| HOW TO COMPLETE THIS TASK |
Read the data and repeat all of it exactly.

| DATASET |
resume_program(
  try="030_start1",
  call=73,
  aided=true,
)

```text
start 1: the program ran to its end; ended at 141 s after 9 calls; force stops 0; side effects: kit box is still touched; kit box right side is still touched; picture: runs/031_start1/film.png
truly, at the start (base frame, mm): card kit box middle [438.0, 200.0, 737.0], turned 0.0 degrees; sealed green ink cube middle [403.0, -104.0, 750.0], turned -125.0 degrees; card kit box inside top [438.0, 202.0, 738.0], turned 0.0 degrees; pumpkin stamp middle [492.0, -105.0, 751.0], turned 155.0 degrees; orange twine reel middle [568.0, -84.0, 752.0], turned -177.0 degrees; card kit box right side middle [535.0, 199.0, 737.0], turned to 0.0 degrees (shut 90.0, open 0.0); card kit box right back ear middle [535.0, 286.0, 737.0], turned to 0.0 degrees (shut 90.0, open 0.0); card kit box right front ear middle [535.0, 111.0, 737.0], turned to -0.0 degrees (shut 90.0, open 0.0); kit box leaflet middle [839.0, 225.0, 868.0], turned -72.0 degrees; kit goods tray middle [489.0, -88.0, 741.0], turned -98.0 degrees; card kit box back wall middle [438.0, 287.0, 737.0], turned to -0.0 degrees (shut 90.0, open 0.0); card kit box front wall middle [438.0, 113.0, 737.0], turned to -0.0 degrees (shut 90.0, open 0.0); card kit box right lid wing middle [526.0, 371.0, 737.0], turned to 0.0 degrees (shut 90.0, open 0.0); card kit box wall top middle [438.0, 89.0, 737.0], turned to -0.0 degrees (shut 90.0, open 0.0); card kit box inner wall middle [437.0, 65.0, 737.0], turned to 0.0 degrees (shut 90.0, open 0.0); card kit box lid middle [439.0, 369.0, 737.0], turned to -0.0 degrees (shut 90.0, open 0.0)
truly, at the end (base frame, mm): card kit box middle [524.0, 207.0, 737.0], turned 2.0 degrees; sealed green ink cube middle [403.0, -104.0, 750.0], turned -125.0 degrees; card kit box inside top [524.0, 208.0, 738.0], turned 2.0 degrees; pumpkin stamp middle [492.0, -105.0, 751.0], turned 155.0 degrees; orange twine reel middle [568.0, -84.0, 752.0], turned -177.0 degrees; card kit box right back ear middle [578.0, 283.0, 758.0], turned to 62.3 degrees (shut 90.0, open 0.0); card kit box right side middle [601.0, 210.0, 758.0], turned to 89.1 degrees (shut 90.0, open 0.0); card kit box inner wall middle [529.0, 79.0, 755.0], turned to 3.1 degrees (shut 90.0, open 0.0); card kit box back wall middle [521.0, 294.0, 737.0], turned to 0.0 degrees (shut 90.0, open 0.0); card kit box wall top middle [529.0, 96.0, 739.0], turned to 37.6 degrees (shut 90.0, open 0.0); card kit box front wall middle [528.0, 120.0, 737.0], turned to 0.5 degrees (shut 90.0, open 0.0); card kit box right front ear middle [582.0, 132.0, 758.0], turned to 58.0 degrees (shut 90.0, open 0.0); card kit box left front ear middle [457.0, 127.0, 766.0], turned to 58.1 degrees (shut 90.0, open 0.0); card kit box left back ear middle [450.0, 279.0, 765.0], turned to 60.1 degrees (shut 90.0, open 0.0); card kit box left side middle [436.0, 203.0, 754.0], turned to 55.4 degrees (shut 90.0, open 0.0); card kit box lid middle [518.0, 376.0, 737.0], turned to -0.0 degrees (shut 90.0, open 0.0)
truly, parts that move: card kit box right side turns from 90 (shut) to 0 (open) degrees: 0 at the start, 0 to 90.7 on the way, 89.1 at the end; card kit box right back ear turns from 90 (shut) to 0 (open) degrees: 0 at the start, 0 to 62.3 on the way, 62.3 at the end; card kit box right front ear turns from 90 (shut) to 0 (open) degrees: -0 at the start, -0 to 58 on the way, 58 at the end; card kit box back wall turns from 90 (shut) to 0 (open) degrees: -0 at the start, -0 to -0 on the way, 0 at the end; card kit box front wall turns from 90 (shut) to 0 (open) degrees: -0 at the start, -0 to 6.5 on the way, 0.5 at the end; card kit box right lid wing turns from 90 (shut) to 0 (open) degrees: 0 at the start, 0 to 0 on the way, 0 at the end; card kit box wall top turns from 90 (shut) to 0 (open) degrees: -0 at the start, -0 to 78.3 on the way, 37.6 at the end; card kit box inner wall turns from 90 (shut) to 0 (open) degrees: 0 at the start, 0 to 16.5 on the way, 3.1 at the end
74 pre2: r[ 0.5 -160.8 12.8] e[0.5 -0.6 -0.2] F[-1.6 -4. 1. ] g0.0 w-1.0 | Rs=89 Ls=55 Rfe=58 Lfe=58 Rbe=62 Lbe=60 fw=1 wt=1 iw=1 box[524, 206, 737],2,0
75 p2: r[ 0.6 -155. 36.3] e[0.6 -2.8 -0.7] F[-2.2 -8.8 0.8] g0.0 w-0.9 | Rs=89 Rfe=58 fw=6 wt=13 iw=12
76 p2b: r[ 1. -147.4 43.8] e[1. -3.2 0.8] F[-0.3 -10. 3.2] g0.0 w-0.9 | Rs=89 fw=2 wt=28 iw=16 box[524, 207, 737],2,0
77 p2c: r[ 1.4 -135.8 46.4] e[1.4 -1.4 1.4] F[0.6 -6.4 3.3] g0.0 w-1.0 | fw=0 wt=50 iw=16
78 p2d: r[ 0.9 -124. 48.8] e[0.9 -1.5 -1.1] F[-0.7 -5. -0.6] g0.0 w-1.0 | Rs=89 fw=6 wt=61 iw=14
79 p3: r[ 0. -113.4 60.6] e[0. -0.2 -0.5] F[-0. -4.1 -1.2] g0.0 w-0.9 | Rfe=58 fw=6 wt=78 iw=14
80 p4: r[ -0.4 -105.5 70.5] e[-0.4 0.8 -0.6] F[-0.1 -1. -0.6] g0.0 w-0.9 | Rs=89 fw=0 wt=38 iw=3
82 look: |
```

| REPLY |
resume_program(
  try="030_start1",
  call=73,
  aided=true,
)

```text
start 1: the program ran to its end; ended at 141 s after 9 calls; force stops 0; side effects: kit box is still touched; kit box right side is still touched; picture: runs/031_start1/film.png
truly, at the start (base frame, mm): card kit box middle [438.0, 200.0, 737.0], turned 0.0 degrees; sealed green ink cube middle [403.0, -104.0, 750.0], turned -125.0 degrees; card kit box inside top [438.0, 202.0, 738.0], turned 0.0 degrees; pumpkin stamp middle [492.0, -105.0, 751.0], turned 155.0 degrees; orange twine reel middle [568.0, -84.0, 752.0], turned -177.0 degrees; card kit box right side middle [535.0, 199.0, 737.0], turned to 0.0 degrees (shut 90.0, open 0.0); card kit box right back ear middle [535.0, 286.0, 737.0], turned to 0.0 degrees (shut 90.0, open 0.0); card kit box right front ear middle [535.0, 111.0, 737.0], turned to -0.0 degrees (shut 90.0, open 0.0); kit box leaflet middle [839.0, 225.0, 868.0], turned -72.0 degrees; kit goods tray middle [489.0, -88.0, 741.0], turned -98.0 degrees; card kit box back wall middle [438.0, 287.0, 737.0], turned to -0.0 degrees (shut 90.0, open 0.0); card kit box front wall middle [438.0, 113.0, 737.0], turned to -0.0 degrees (shut 90.0, open 0.0); card kit box right lid wing middle [526.0, 371.0, 737.0], turned to 0.0 degrees (shut 90.0, open 0.0); card kit box wall top middle [438.0, 89.0, 737.0], turned to -0.0 degrees (shut 90.0, open 0.0); card kit box inner wall middle [437.0, 65.0, 737.0], turned to 0.0 degrees (shut 90.0, open 0.0); card kit box lid middle [439.0, 369.0, 737.0], turned to -0.0 degrees (shut 90.0, open 0.0)
truly, at the end (base frame, mm): card kit box middle [524.0, 207.0, 737.0], turned 2.0 degrees; sealed green ink cube middle [403.0, -104.0, 750.0], turned -125.0 degrees; card kit box inside top [524.0, 208.0, 738.0], turned 2.0 degrees; pumpkin stamp middle [492.0, -105.0, 751.0], turned 155.0 degrees; orange twine reel middle [568.0, -84.0, 752.0], turned -177.0 degrees; card kit box right back ear middle [578.0, 283.0, 758.0], turned to 62.3 degrees (shut 90.0, open 0.0); card kit box right side middle [601.0, 210.0, 758.0], turned to 89.1 degrees (shut 90.0, open 0.0); card kit box inner wall middle [529.0, 79.0, 755.0], turned to 3.1 degrees (shut 90.0, open 0.0); card kit box back wall middle [521.0, 294.0, 737.0], turned to 0.0 degrees (shut 90.0, open 0.0); card kit box wall top middle [529.0, 96.0, 739.0], turned to 37.6 degrees (shut 90.0, open 0.0); card kit box front wall middle [528.0, 120.0, 737.0], turned to 0.5 degrees (shut 90.0, open 0.0); card kit box right front ear middle [582.0, 132.0, 758.0], turned to 58.0 degrees (shut 90.0, open 0.0); card kit box left front ear middle [457.0, 127.0, 766.0], turned to 58.1 degrees (shut 90.0, open 0.0); card kit box left back ear middle [450.0, 279.0, 765.0], turned to 60.1 degrees (shut 90.0, open 0.0); card kit box left side middle [436.0, 203.0, 754.0], turned to 55.4 degrees (shut 90.0, open 0.0); card kit box lid middle [518.0, 376.0, 737.0], turned to -0.0 degrees (shut 90.0, open 0.0)
truly, parts that move: card kit box right side turns from 90 (shut) to 0 (open) degrees: 0 at the start, 0 to 90.7 on the way, 89.1 at the end; card kit box right back ear turns from 90 (shut) to 0 (open) degrees: 0 at the start, 0 to 62.3 on the way, 62.3 at the end; card kit box right front ear turns from 90 (shut) to 0 (open) degrees: -0 at the start, -0 to 58 on the way, 58 at the end; card kit box back wall turns from 90 (shut) to 0 (open) degrees: -0 at the start, -0 to -0 on the way, 0 at the end; card kit box front wall turns from 90 (shut) to 0 (open) degrees: -0 at the start, -0 to 6.5 on the way, 0.5 at the end; card kit box right lid wing turns from 90 (shut) to 0 (open) degrees: 0 at the start, 0 to 0 on the way, 0 at the end; card kit box wall top turns from 90 (shut) to 0 (open) degrees: -0 at the start, -0 to 78.3 on the way, 37.6 at the end; card kit box inner wall turns from 90 (shut) to 0 (open) degrees: 0 at the start, 0 to 16.5 on the way, 3.1 at the end
74 pre2: r[ 0.5 -160.8 12.8] e[0.5 -0.6 -0.2] F[-1.6 -4. 1. ] g0.0 w-1.0 | Rs=89 Ls=55 Rfe=58 Lfe=58 Rbe=62 Lbe=60 fw=1 wt=1 iw=1 box[524, 206, 737],2,0
75 p2: r[ 0.6 -155. 36.3] e[0.6 -2.8 -0.7] F[-2.2 -8.8 0.8] g0.0 w-0.9 | Rs=89 Rfe=58 fw=6 wt=13 iw=12
76 p2b: r[ 1. -147.4 43.8] e[1. -3.2 0.8] F[-0.3 -10. 3.2] g0.0 w-0.9 | Rs=89 fw=2 wt=28 iw=16 box[524, 207, 737],2,0
77 p2c: r[ 1.4 -135.8 46.4] e[1.4 -1.4 1.4] F[0.6 -6.4 3.3] g0.0 w-1.0 | fw=0 wt=50 iw=16
78 p2d: r[ 0.9 -124. 48.8] e[0.9 -1.5 -1.1] F[-0.7 -5. -0.6] g0.0 w-1.0 | Rs=89 fw=6 wt=61 iw=14
79 p3: r[ 0. -113.4 60.6] e[0. -0.2 -0.5] F[-0. -4.1 -1.2] g0.0 w-0.9 | Rfe=58 fw=6 wt=78 iw=14
80 p4: r[ -0.4 -105.5 70.5] e[-0.4 0.8 -0.6] F[-0.1 -1. -0.6] g0.0 w-0.9 | Rs=89 fw=0 wt=38 iw=3
82 look: |
```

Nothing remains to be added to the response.